Und weckt die berufsbedingte Neugier in ihr, denn es fällt irgendwann auch der Name Nadja Perlmann. Als Daniel danach einige Tage auf Konzertreise weilt, beginnt sie in seinen alten Fotoalben zu blättern. Und sie entdeckt dort diese Frau, von der es später einmal heißt: „Nadja fand jede Art von Normalität erbärmlich.“ Was den schüchternen und unsicheren Daniel damals schier verrückt vor Eifersucht werden ließ.
Als Sophia dann auch in einem „Reiseführer für Eingeborene“ zufällig auf die Geschichte eines Mordes vor über 25 Jahren stößt und dazu ein Foto dieser Nadja abgebildet ist, geht das Misstrauen mit ihr durch.

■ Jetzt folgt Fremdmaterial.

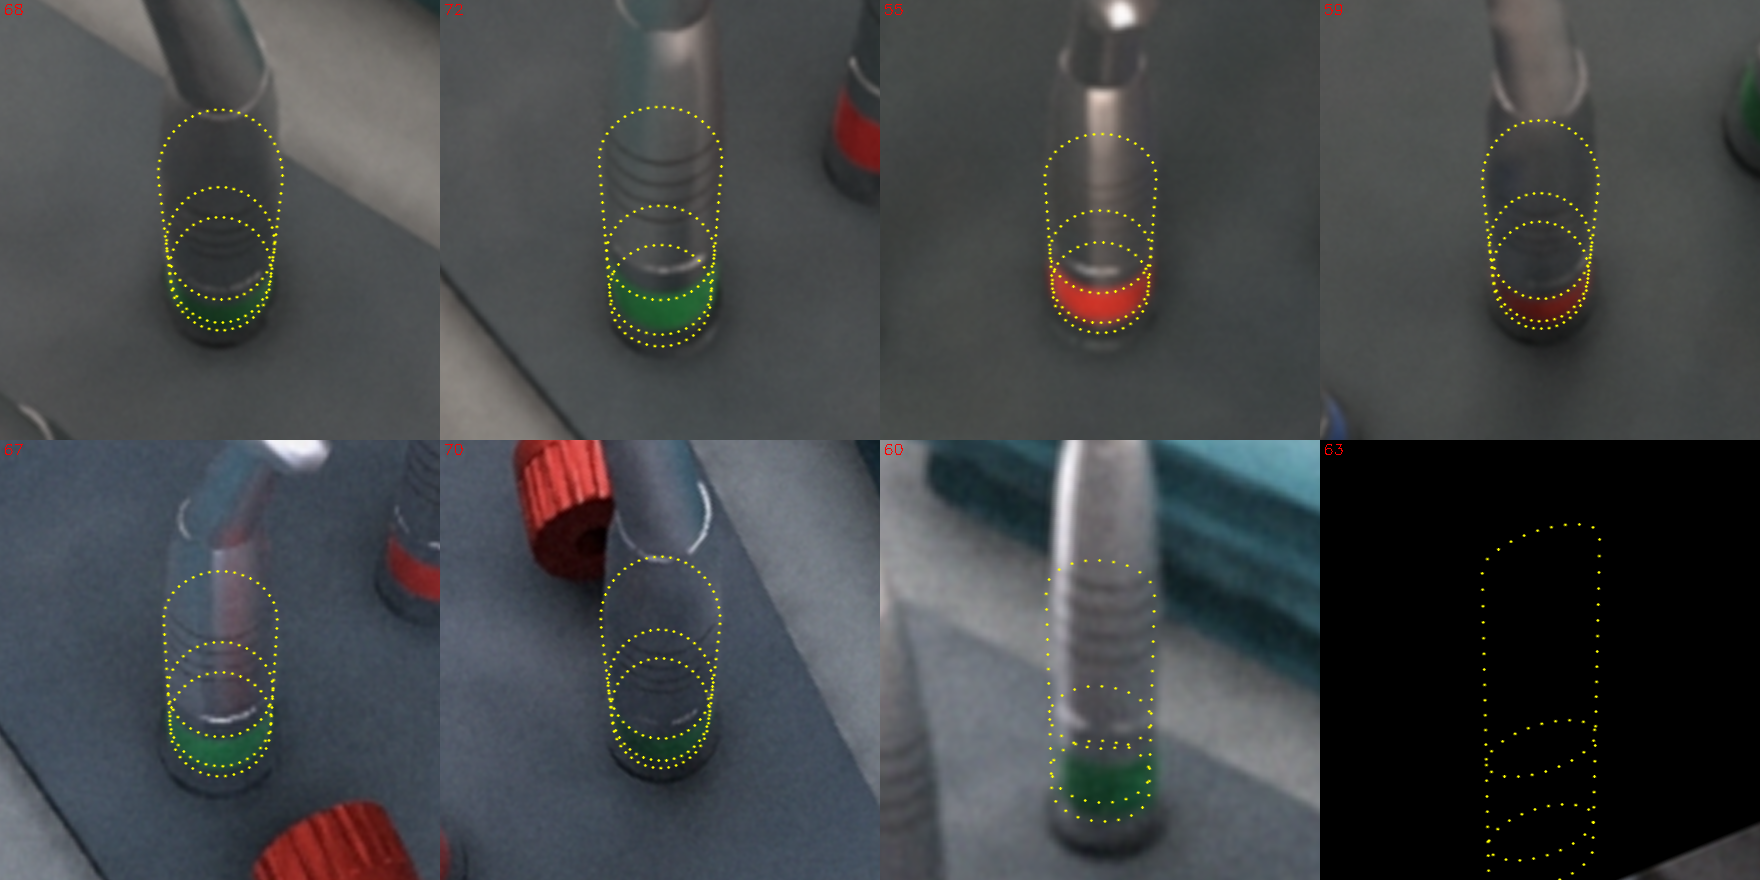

Mit solch weitreichenden Folgen, dass ihr der verbitterte Daniel schließlich vorwirft: „Du hast mich auf die schweinischste Art und Weise ausspioniert.“
Mehr sei von diesem atmosphärisch dichten und klug erfundenen Psychospiel nicht verraten. Fazit: ein intelligent fesselnder Roman mit überzeugenden Figuren und einer ebensolchen Geschichte.

# Georg M. Oswald: Vorleben; 215 Seiten; Piper Verlag, München; € 22

WOLFGANG A. NIEMANN (wan/JULIUS)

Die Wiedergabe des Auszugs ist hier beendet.